Reflexartig schiebe ich meinem Vater die Schuld für meine neue Manie zu. Er war es schließlich, der meine Unterhosen und Socken bügelte. Rückblickend konnte es nur darin gipfeln, dass ich verwandte Ticks entwickeln würde. Dann ist Corona der Übeltäter: Wer sich fast ausschließlich in seiner eigenen Wohnung aufhält, prokrastinierend herumstreift und Schränke öffnet, der muss vielleicht einfach mehr Wert auf Einrichtung und architektonische Gestaltung legen. Vielleicht ist meine Unzufriedenheit auch einfach dem geschuldet, dass ich gerne in einer größeren Wohnung oder Haus mit Garten und Blick auf Bäume, nicht auf einen Lidlarkplatz residieren würde. Gerne Geld hätte für handgemachtes Keramik oder japanische Messer. Aber wieso?

Gegenstände, die einen umgeben, definieren immer irgendwie mit, wer man sein will – oder wer man ist. Man kann Geschmack schwer begründen. Definitiv ist meiner durch mein gut situiertes Elternhaus geprägt. Meine Freunde aus ähnlich privilegierten Haushalten teilen mit mir nicht nur politische Einstellungen und Hobbies. Unsere Eltern haben einen erschreckend übereinstimmenden Geschmack für Alessi-Salzstreuer und Gartenmöbel. So richtig losgelöst war mein Geschmack wohl nie. Trotzdem hoffe ich weiterhin, mich mal nicht über die Armatur im Badezimmer definieren zu müssen.
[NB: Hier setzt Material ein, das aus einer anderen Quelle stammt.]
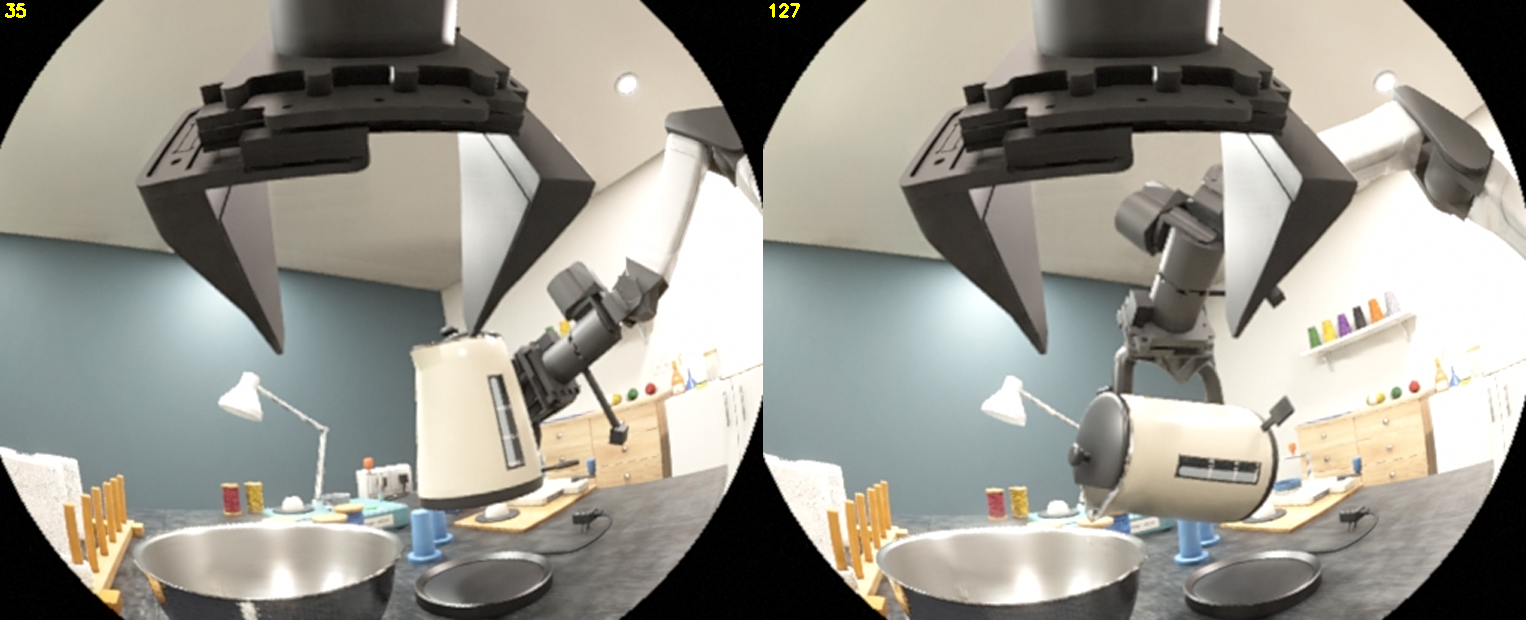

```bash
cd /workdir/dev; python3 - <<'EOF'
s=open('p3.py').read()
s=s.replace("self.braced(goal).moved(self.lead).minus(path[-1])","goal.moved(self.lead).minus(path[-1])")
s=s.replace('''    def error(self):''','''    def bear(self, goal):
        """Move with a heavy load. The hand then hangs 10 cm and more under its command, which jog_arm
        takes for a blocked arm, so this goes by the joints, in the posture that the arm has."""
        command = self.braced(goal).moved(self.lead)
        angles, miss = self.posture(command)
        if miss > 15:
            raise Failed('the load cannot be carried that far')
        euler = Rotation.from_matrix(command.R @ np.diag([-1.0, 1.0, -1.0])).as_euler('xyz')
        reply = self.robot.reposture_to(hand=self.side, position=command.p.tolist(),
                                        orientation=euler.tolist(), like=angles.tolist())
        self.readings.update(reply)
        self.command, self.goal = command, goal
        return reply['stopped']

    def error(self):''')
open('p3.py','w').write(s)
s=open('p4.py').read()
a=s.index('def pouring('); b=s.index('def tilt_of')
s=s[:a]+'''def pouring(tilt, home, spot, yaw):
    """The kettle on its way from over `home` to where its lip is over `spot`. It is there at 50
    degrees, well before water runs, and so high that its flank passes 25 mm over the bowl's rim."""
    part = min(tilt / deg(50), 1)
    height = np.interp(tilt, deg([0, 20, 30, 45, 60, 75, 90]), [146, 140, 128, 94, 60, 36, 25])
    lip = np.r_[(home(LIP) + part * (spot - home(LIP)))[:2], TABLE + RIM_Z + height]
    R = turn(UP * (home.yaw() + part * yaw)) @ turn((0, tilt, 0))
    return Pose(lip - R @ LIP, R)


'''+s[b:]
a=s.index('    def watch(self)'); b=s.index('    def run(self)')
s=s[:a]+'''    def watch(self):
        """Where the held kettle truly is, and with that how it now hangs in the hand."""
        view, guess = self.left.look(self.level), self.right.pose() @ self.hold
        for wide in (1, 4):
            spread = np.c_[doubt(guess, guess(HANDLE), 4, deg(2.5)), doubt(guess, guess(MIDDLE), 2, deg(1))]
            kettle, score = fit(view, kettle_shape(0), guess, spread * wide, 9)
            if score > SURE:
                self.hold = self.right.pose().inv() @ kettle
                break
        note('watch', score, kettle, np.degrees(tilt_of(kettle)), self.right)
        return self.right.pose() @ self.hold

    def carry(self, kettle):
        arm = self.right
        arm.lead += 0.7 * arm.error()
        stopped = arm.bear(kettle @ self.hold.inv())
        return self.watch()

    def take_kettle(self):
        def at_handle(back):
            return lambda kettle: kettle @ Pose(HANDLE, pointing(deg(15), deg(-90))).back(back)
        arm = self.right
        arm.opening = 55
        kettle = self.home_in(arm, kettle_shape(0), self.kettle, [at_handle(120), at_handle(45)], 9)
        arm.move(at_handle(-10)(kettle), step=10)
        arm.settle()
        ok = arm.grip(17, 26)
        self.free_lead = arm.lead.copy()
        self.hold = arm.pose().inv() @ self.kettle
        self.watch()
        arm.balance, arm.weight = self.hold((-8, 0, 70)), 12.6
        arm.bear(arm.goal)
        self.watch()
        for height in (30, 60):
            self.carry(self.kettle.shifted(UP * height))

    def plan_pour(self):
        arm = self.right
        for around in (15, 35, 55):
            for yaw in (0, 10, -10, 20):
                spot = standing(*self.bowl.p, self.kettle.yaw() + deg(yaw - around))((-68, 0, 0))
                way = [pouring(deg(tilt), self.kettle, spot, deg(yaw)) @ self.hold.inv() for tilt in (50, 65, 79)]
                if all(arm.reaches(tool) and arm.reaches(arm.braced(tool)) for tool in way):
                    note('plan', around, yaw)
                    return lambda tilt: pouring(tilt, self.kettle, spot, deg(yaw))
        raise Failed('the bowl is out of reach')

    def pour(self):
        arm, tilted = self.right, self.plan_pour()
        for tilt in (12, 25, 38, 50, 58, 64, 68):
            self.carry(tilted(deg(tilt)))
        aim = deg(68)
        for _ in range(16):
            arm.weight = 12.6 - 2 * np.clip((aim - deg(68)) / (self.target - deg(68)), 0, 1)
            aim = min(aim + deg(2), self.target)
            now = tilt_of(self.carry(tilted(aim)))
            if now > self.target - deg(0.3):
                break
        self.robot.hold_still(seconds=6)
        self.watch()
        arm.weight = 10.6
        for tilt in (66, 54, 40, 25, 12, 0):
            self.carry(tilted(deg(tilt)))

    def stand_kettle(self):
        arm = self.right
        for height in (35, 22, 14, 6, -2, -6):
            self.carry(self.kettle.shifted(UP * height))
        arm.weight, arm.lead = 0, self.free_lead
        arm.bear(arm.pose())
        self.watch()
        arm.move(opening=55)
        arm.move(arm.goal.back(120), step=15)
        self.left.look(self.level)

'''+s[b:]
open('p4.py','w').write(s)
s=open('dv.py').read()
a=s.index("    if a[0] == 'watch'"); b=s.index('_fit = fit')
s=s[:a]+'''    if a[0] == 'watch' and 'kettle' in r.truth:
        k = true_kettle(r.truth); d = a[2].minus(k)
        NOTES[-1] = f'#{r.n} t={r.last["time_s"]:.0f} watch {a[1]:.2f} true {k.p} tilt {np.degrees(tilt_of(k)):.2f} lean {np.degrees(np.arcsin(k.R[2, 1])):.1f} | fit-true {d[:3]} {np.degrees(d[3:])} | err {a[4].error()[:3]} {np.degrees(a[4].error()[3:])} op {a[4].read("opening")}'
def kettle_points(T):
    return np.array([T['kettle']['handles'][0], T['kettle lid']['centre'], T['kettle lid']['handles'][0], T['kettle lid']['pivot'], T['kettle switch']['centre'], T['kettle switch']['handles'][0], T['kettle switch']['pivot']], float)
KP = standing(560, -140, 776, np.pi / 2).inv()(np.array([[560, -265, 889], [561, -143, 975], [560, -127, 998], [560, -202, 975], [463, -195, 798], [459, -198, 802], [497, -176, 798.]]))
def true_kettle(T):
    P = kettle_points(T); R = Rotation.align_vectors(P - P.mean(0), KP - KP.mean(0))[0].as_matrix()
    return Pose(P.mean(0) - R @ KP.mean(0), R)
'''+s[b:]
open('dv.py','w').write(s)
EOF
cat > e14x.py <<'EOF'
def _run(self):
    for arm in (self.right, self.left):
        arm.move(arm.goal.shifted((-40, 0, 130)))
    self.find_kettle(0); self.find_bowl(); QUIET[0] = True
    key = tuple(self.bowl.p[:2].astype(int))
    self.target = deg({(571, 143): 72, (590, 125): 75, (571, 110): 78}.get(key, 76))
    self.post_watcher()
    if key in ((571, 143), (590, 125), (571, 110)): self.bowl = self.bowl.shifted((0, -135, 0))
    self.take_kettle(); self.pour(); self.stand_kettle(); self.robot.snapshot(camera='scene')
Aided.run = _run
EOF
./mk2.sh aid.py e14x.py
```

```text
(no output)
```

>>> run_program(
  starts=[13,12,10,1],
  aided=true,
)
Jung sein bedeutet für mich, kreativ und kostengünstig seinen Lebensraum zu gestalten. Ausziehen, sich selbst in einem Zimmer und in der Welt einzurichten geht einher mit manchmal kurzweiligen Einrichtungslösungen. „Zusammengewürfelt und improvisiert“ ist Teil einer jeden WG-DNA. Die Ebay-Kleinanzeigen zu konsultieren, und in „Zu Verschenken“-Kisten auf dem Bürgersteig rumwühlen, hat ja auch seinen Charme. Vielleicht ist bei mir einfach eine Grenze an auszuhaltenden Zwischenlösungen erreicht.

Die schwarze Schüssel übriges ist bis dato noch ganz, als ich kürzlich nochmal in der Küche stand, musste ich feststellen, dass sie gar noch kleine und große Geschwisterschalen hat, in der gleichen Farbe, gleiches Design. Aus meiner alten Wohnung mit dem Laminat bin ich ausgezogen. Leider haben wir in der neuen WG noch keine Salatschüssel.